1-flying before driving
i have to tell you that i began flying before driving. that is, flying a full size airplane before i drove a car.
in those days i was a student at the university, and a friend talked me to taking flying lessons. at the flight school they had piper cub j3's, and we had to fill-in the tank, and start the prop by hand. fun! we arrived at 6am because, as we were at 7,000ft altitude, the poor things could not climb much afterwards, when the temperature rised. the instructor was a very professional fellow, but very short, so he had to add 2 cushions to the seat so he could see above the instruments cluster, that did not have many instruments, by the way. no gas gauge-just the lenght of a rod told us how much fuel was left. he sat at the front seat. i had told him that i was a student of aeronautical engineering at the university but had never flown before. at the runway we had to wait until the control tower had a green light (no radio, sir) so we were cleared for take-off, and he took-off and we climbed to cruise after a long struggle, when we began to do figure 8's and coordinate the turns with the turn and bank indicator, and so on. i had to overcome sea sickness and the horror of heights (called acrofobia), as i never flew before, but eventually things got under control. then he told me to throttle back and start a descend. we had flown to a field nearby, a dry lake that was smooth as silk and wide and large. as i was making the approach i asked him when he was taking over and he said that i was going to land myself. i said to him that i had never flown before, but he told me to keep going on. so i kept throttling back and slowly pulling the stick back, until we made a clean 3 points landing-no bouncing, nothing. then he told me to take off, and that was another story. i had a hard time controlling the plane-too much left-right rudder, but eventually we took-off. we did that several times. since then, landing has been easy for me, but taking-off on a tail dragger is not. when we finished the flight and walked out of the plane, he asked me: so you never flew before? but it was fantastic to be airborne.

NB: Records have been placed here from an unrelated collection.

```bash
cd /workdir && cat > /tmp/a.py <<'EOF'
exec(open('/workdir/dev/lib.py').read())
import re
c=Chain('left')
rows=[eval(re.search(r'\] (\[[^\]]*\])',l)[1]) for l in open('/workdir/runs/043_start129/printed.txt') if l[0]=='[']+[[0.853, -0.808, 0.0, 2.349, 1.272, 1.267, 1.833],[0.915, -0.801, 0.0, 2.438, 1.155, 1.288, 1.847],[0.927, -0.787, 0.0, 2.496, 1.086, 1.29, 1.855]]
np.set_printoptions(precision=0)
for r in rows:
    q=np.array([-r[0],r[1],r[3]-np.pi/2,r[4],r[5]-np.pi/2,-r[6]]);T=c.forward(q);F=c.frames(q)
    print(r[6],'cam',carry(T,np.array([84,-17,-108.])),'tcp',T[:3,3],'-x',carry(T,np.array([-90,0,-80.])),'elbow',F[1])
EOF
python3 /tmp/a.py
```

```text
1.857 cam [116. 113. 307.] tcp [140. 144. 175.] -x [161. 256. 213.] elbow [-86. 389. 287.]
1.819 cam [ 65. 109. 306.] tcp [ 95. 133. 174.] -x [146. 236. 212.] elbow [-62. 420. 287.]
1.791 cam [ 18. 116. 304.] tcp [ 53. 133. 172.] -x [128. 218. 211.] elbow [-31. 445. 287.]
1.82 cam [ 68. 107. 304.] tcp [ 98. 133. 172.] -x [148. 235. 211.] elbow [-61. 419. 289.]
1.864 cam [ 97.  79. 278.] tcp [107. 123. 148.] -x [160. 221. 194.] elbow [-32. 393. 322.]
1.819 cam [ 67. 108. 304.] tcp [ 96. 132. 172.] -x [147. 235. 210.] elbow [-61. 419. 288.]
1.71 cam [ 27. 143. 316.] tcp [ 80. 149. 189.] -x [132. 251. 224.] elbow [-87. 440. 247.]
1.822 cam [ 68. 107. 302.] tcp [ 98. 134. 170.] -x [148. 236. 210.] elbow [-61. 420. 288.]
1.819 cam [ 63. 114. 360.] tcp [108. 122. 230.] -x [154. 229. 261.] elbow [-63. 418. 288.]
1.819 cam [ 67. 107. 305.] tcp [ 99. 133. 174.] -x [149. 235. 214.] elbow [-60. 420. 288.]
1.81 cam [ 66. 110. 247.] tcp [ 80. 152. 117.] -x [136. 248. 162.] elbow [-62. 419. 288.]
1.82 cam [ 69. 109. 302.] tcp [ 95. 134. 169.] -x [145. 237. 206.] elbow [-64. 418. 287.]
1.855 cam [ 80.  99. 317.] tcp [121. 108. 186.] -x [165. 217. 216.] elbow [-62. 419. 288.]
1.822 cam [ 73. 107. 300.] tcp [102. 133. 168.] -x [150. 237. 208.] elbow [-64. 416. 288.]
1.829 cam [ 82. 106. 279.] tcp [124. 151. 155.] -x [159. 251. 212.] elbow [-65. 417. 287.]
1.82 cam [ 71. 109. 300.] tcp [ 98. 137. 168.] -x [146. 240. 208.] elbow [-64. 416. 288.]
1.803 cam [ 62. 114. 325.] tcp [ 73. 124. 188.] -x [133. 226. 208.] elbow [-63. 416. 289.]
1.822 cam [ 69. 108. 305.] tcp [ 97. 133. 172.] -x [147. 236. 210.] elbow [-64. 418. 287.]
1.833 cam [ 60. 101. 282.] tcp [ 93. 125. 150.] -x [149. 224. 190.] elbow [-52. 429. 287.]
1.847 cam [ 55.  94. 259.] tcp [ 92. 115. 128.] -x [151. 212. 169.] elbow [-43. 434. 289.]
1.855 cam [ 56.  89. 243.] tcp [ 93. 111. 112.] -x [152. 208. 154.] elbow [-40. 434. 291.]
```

2- (july 22): you belong to my heart, now and forever... says the song. and at the time, there were many romantic songs like that. once a friend from school invited me to a party, where some guys were singing and playing guitars very well. later they were about to leave, when my friend asked me: would you like to come with us? we are serenading our girl friends. we could serenade yours, too. so we went, and since i accompanied them to their serenades. my girl was thrilled. i did not play guitar, neither sang, but was very pleasant to hear them. then 1 of them told me that his dad was a major in the air force and owned a lightplane and introduced me, and his dad invited me to fly with him. it was cessna 140, all metal-with a tail wheel. so i had the chance to fly-this time free! marvelous days, with so many memories!
later, after i got a job, married and started raising a family, i could not fly anymore.
some time later i was saddened when i learned that the major died when his lightplane cought fire in flight. and then my instructor too died in a fire in flight. my son says that i am a cat because i have many lives. maybe 1 of these was used there. i could be with any of them at the time.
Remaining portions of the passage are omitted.